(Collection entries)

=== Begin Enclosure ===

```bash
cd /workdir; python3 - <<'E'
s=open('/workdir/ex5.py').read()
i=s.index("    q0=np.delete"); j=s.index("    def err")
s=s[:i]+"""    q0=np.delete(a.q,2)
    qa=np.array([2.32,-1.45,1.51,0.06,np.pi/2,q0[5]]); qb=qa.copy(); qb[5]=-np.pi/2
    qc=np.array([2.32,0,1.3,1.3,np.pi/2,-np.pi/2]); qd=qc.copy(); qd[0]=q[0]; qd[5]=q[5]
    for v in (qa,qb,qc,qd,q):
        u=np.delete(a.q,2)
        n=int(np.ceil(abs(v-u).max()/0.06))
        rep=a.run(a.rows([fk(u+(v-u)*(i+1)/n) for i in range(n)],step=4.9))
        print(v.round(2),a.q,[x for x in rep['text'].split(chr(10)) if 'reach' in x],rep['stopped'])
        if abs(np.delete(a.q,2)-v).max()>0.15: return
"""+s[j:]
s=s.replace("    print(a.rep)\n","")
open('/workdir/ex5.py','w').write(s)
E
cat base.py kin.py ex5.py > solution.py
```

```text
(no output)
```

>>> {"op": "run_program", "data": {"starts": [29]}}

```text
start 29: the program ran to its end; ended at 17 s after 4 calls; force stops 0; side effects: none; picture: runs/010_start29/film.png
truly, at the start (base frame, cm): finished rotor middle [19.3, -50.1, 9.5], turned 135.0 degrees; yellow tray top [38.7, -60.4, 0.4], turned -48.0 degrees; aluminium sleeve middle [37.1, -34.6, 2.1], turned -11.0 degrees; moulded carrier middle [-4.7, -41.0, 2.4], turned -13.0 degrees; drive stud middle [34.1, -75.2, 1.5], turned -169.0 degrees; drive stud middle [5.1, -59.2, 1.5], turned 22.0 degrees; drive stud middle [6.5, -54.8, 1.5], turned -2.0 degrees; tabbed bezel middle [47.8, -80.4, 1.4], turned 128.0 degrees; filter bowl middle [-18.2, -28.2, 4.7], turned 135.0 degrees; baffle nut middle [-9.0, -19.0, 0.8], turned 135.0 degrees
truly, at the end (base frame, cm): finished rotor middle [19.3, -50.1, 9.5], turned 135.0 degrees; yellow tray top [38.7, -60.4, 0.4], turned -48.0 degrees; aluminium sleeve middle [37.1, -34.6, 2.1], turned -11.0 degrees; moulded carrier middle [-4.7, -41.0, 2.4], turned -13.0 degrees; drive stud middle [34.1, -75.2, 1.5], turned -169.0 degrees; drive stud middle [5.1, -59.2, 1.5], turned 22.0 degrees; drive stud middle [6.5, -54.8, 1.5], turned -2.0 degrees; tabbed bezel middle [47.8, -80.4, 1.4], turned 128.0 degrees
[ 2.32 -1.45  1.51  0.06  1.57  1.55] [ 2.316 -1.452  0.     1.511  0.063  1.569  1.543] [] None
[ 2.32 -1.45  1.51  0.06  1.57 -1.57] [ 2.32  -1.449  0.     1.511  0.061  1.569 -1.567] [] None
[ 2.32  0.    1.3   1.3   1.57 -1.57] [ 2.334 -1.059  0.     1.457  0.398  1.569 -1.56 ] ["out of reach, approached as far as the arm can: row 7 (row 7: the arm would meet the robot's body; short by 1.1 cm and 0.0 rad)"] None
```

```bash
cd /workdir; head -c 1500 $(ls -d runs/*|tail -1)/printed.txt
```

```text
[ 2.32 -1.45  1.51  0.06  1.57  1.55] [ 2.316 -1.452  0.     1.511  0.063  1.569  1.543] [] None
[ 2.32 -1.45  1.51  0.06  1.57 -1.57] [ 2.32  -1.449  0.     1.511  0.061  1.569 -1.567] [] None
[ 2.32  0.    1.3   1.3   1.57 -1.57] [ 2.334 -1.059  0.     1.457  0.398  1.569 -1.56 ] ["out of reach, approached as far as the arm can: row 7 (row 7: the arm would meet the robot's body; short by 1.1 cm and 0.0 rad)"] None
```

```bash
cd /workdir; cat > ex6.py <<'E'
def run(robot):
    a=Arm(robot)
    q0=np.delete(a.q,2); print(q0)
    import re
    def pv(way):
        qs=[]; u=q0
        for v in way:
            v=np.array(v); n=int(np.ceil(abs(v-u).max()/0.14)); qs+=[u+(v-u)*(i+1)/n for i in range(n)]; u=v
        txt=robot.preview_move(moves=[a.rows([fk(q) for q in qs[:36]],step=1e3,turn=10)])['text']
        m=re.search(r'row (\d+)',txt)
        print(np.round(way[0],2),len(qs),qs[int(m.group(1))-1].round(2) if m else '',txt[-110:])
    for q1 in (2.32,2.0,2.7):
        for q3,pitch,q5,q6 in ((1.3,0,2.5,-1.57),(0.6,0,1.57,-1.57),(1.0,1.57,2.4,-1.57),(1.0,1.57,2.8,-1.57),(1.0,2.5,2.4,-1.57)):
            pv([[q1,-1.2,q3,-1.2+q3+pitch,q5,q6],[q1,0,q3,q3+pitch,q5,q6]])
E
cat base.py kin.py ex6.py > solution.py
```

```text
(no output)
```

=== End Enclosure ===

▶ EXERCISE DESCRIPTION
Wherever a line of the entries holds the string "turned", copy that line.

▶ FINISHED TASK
truly, at the start (base frame, cm): finished rotor middle [19.3, -50.1, 9.5], turned 135.0 degrees; yellow tray top [38.7, -60.4, 0.4], turned -48.0 degrees; aluminium sleeve middle [37.1, -34.6, 2.1], turned -11.0 degrees; moulded carrier middle [-4.7, -41.0, 2.4], turned -13.0 degrees; drive stud middle [34.1, -75.2, 1.5], turned -169.0 degrees; drive stud middle [5.1, -59.2, 1.5], turned 22.0 degrees; drive stud middle [6.5, -54.8, 1.5], turned -2.0 degrees; tabbed bezel middle [47.8, -80.4, 1.4], turned 128.0 degrees; filter bowl middle [-18.2, -28.2, 4.7], turned 135.0 degrees; baffle nut middle [-9.0, -19.0, 0.8], turned 135.0 degrees
truly, at the end (base frame, cm): finished rotor middle [19.3, -50.1, 9.5], turned 135.0 degrees; yellow tray top [38.7, -60.4, 0.4], turned -48.0 degrees; aluminium sleeve middle [37.1, -34.6, 2.1], turned -11.0 degrees; moulded carrier middle [-4.7, -41.0, 2.4], turned -13.0 degrees; drive stud middle [34.1, -75.2, 1.5], turned -169.0 degrees; drive stud middle [5.1, -59.2, 1.5], turned 22.0 degrees; drive stud middle [6.5, -54.8, 1.5], turned -2.0 degrees; tabbed bezel middle [47.8, -80.4, 1.4], turned 128.0 degrees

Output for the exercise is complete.